I never really felt like I fit in anyplace, and I always felt rather unwanted because I wasn’t good enough. I had a few friends, but I was always suspicious of people and always afraid they would leave me, so I never really got close to anyone except my grandmother. And if someone said something I didn’t like, I would lash out in a vicious attack, either verbal or physical – usually both. It felt good to hurt people the way I was hurting, and it was easy to see the tender spots that would inflict the most pain. I seemed to have a gift for finding other people’s vulnerabilities.
My aunt had always taken me to church, so I learned about God. And I knew He loved me. At least, that was what they told me. But I didn’t really understand the love thing too well. I knew He was my Heavenly Father, so my picture of Him was this huge all-powerful being that would turn away from me and punish me when I did wrong – and then banish me to Hell forever when it was all done. I gave my heart to God only in empty words out of fear of going to Hell. I thought this life on earth was Hell enough and – if I behaved myself – maybe God would accept me and not hurt me.
But after my grandmother died, I openly hated God. How could a loving God be so cold-hearted and cruel to take way the only good thing I’d ever had? I cried for ten years and did terrible things in my agony and anger.

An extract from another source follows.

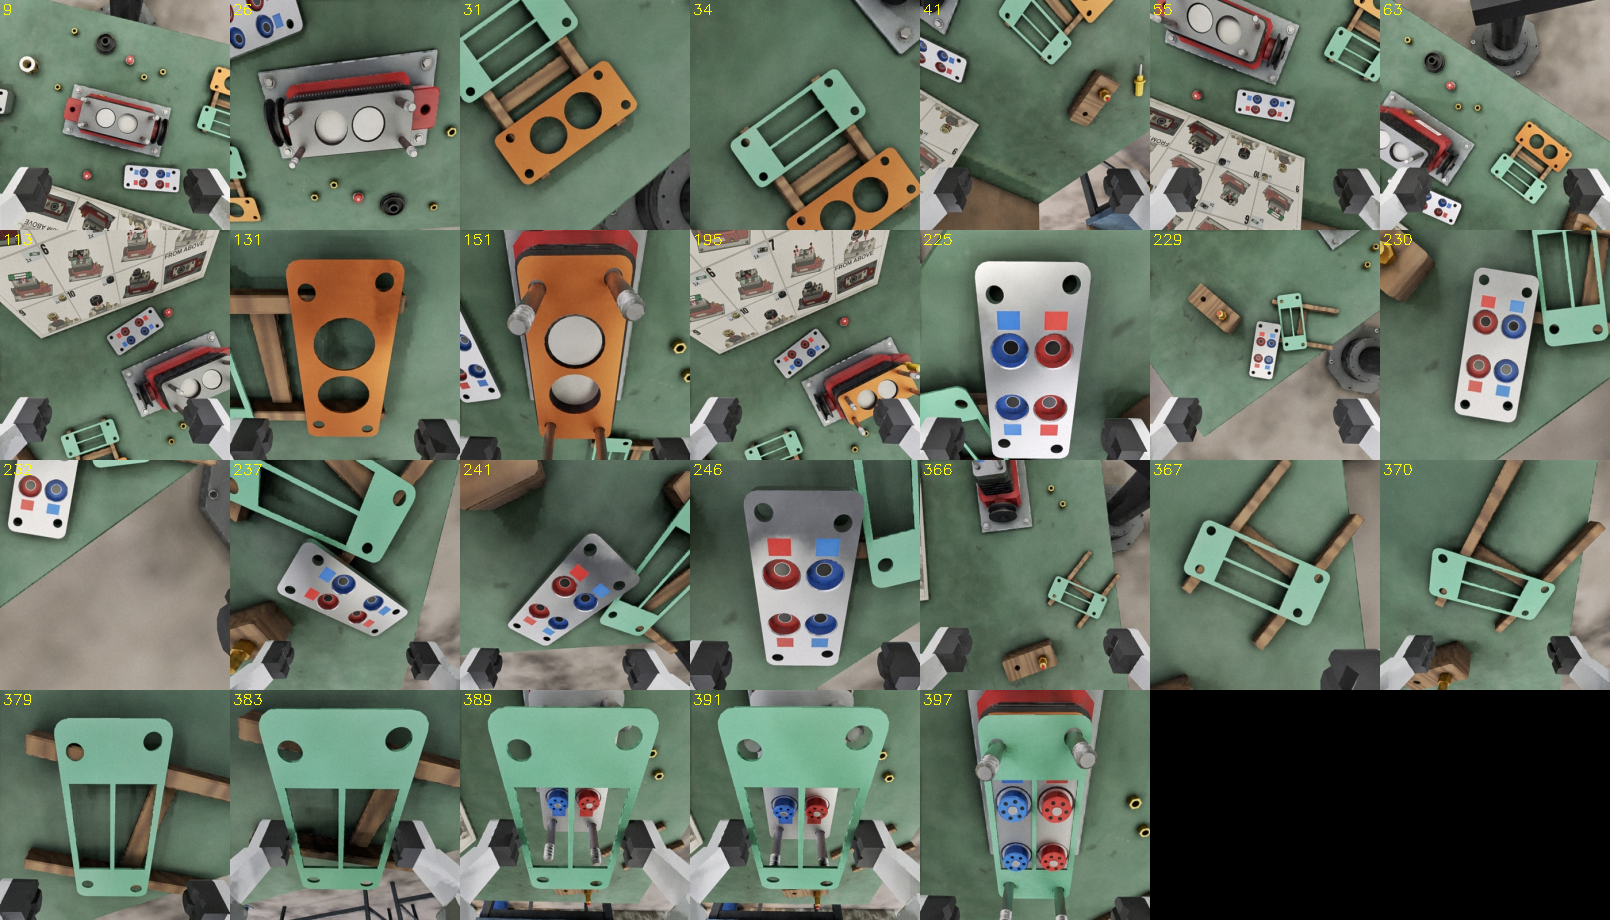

But I didn’t sink so far or wander such a distance that God was not there. So many times I did senseless things that should have gotten me killed. But every time, God was close by, protecting me, loving me, and waiting for me with wide open arms and forgiveness for the mistakes I had made. He wasn’t even mad at me, and He didn’t want to punish me; He wanted to save me from eternal punishment and give me good things to make me happy in this life. I came to realize that He didn’t take my grandmother away to hurt me, but instead He took her to a better place to relieve and comfort her from the agonizing pain she was in during her last years of life as her body was shutting down and gangrene began rotting away her toes and feet. He was not a God of anger and retribution. He was a God of love and mercy.
God taught me a lesson about unconditional love when my daughter Amy was born in 1991. As I held that small newborn life in my hands, wondering how could I be a good father for this sweet child, something broke inside me.
The love I had never felt came flooding into me. Amy didn’t do anything to earn or deserve my love. I just loved her because she was my flesh made alive. She was a part of me, just like I am a part of my Heavenly Father. He loves me because I am His creation, and His breath is what gives me life. He loves me because I’m me – a part of Him – no matter what I’ve done.
How could my parents not love me? I was an innocent child, just as this little baby in my arms was innocent. I had done nothing wrong. Instead, there was something terrible and wicked deep inside of them, and their actions had planted a darkness inside me that wasn’t my fault. But even though my father and mother had broken me at birth, my Heavenly Father now mended me during my re-birth and made me into a real person instead of just an empty shell. He took what was dark and filled it with light.
When I asked Jesus to come into my life after I had lived the wrong way for so long, He rescued me from the dark thoughts and hatred that filled my mind. I finally felt the love I was missing, and He took away my pain, heartaches, and self-pity. He gave me more love and comfort than I could ever have possibly imagined. I felt like I was finally complete and at peace. I love God so much. And because He loved me first, I can also finally love those surrounding me.
This love that God has for us is something far too wonderful and marvelous not to share with others. If you are living in darkness or pain, there is healing for you that is only one prayer away. Does it happen instantly? Part of it does. But the rest of it is a journey. I hope you’ll join hands with me as we walk this path to a better place together.